APNewsBreak: US Steel sued over diabetic who claims false positive on alcohol breath tests

By Joe Mandak, AP
Friday, October 1, 2010

AP: US Steel sued over probationary alcohol tests

PITTSBURGH — The federal Equal Employment Opportunity Commission is suing to stop United States Steel Corp. from randomly testing probationary employees for alcohol use, saying the tests led to the illegal firing of a diabetic who said her positive results were false.

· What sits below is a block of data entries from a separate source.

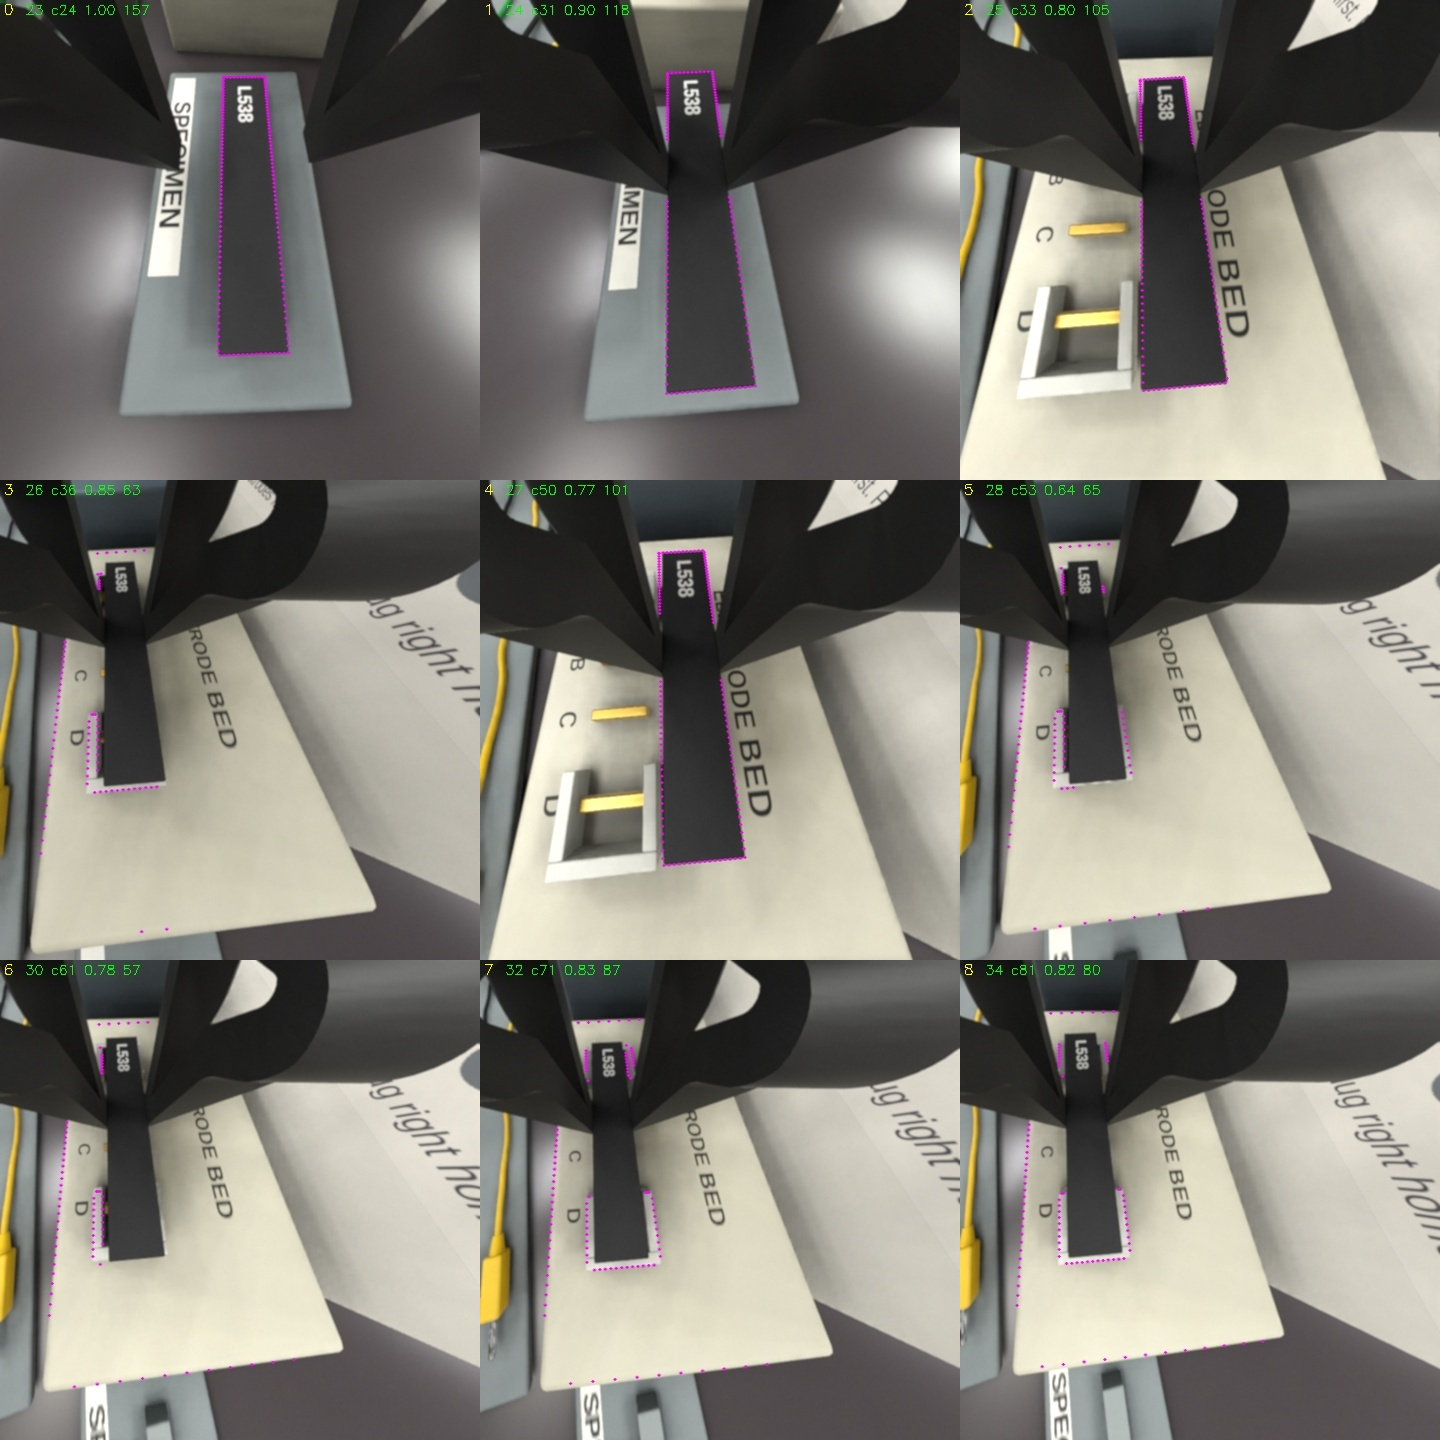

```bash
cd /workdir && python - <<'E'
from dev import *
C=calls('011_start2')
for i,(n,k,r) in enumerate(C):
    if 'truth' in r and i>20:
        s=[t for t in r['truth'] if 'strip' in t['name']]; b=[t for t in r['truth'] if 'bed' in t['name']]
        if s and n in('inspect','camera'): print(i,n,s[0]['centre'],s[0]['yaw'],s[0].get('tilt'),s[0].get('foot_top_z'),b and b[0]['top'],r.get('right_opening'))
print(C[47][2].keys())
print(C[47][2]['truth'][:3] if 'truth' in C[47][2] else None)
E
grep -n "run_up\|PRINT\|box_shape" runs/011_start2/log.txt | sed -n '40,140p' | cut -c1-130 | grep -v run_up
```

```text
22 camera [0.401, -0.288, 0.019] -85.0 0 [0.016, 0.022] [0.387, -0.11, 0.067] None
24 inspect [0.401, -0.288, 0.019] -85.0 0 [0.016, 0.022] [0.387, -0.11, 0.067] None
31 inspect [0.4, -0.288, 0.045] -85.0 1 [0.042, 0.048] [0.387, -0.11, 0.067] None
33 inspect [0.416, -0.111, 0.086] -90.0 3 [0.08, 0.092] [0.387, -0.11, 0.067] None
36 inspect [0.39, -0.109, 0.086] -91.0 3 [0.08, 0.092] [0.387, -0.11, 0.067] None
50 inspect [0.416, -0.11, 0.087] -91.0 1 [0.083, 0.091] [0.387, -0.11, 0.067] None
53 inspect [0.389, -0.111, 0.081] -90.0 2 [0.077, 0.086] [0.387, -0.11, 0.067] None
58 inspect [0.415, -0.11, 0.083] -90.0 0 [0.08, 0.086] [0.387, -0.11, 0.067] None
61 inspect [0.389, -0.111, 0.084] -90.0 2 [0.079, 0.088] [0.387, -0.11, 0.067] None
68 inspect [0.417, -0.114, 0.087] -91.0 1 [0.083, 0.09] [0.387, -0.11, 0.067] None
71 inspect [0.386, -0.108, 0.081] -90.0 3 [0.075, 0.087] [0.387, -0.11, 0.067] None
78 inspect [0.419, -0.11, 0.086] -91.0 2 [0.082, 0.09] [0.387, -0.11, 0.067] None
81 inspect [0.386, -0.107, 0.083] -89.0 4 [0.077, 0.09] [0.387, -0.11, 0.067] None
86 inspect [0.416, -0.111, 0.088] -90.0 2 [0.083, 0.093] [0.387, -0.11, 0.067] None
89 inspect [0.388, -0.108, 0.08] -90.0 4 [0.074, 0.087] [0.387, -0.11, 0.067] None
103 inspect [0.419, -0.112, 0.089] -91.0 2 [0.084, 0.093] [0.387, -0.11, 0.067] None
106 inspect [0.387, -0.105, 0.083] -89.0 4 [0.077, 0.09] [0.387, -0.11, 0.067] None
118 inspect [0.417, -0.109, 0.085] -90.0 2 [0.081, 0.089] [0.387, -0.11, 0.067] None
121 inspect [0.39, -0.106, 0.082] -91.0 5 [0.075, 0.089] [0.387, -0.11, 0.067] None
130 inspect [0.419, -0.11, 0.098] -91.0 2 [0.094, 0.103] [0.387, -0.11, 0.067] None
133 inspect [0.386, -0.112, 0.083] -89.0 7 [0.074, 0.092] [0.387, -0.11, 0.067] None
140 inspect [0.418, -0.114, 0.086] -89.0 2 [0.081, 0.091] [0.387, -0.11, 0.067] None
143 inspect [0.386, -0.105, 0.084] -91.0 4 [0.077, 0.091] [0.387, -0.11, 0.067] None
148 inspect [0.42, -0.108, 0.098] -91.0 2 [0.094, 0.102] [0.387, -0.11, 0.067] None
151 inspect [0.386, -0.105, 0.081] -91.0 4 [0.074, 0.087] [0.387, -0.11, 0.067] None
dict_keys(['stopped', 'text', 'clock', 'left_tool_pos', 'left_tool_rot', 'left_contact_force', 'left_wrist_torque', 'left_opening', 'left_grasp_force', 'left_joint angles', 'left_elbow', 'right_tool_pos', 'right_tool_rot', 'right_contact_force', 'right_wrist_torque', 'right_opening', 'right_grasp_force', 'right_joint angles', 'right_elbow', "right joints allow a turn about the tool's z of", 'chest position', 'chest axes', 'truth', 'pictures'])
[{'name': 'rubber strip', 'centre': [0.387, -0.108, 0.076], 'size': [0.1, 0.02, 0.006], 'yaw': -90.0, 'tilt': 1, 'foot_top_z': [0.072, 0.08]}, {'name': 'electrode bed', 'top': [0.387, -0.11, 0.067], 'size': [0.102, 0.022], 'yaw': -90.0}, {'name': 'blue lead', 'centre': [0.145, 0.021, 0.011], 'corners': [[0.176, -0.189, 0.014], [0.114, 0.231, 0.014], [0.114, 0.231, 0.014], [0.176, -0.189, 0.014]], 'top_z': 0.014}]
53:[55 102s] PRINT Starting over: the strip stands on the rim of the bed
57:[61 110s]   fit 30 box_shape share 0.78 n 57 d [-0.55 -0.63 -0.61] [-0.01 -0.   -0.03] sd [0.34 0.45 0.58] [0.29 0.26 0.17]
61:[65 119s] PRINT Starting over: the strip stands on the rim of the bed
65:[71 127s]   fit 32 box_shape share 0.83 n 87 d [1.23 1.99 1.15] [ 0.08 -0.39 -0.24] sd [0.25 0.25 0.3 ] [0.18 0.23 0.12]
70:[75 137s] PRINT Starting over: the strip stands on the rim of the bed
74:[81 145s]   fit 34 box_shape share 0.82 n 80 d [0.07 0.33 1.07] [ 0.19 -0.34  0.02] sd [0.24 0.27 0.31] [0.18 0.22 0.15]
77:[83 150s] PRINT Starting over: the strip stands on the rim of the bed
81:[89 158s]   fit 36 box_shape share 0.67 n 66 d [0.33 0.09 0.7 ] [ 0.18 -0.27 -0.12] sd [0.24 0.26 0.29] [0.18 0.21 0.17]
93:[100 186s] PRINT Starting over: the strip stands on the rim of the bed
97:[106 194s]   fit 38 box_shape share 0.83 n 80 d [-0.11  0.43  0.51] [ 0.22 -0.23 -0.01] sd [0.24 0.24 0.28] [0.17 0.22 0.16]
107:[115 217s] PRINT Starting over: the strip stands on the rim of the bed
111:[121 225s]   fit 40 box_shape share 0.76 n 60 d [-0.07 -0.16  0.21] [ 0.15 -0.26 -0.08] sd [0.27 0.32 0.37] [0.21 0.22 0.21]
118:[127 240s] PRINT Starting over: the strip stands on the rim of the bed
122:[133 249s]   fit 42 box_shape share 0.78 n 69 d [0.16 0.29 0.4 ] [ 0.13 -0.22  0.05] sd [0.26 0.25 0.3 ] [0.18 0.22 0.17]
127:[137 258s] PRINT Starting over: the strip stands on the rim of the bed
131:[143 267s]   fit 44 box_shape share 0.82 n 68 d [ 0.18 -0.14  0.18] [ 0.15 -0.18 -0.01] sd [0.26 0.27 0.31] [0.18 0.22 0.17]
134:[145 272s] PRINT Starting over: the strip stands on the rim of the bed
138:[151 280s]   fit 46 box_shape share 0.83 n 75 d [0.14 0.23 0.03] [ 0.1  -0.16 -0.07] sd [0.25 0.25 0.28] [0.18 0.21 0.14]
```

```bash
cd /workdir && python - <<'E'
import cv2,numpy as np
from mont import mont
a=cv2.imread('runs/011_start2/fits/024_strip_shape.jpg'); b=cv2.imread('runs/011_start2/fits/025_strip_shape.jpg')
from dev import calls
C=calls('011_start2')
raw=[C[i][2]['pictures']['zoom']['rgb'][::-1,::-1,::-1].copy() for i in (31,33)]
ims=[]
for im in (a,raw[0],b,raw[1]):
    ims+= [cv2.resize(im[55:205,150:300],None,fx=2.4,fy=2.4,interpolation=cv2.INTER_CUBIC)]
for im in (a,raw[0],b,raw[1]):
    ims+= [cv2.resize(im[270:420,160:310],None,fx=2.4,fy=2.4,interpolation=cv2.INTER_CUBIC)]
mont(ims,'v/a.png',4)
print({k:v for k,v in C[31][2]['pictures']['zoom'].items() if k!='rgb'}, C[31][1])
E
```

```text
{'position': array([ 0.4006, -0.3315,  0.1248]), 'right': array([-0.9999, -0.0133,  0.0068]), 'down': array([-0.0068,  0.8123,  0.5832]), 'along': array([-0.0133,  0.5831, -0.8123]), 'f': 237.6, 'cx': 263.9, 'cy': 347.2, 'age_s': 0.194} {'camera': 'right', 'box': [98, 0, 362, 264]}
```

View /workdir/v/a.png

The lawsuit, filed late Thursday in a Pittsburgh federal court, contends an employee identified only as Abigail DeSimone was fired from U.S. Steel’s plant in Clairton on Feb. 7, 2008 for violating the company’s alcohol policy, nine days after two breath tests given 15 minutes apart showed positive results.

“Ms. DeSimone advised the administering nurse that she (DeSimone) was a diabetic and insisted that she had not ingested any alcohol within the past month,” the lawsuit said. “Ms. DeSimone suggested to the nurse that her diabetic condition may have caused or contributed to the positive test result.”

The lawsuit also names the United Steelworkers of America as a defendant. The suit said the union was included because it’s a party to the collective bargaining agreement under which the tests are administered, and therefore must be included in any request for a permanent injunction to stop the testing.

The company and the union did not immediately respond Friday to e-mailed copies of the lawsuit.

Doctors have determined that people with diabetes can sometimes falsely test positive for alcohol because the disease alters their body chemistry.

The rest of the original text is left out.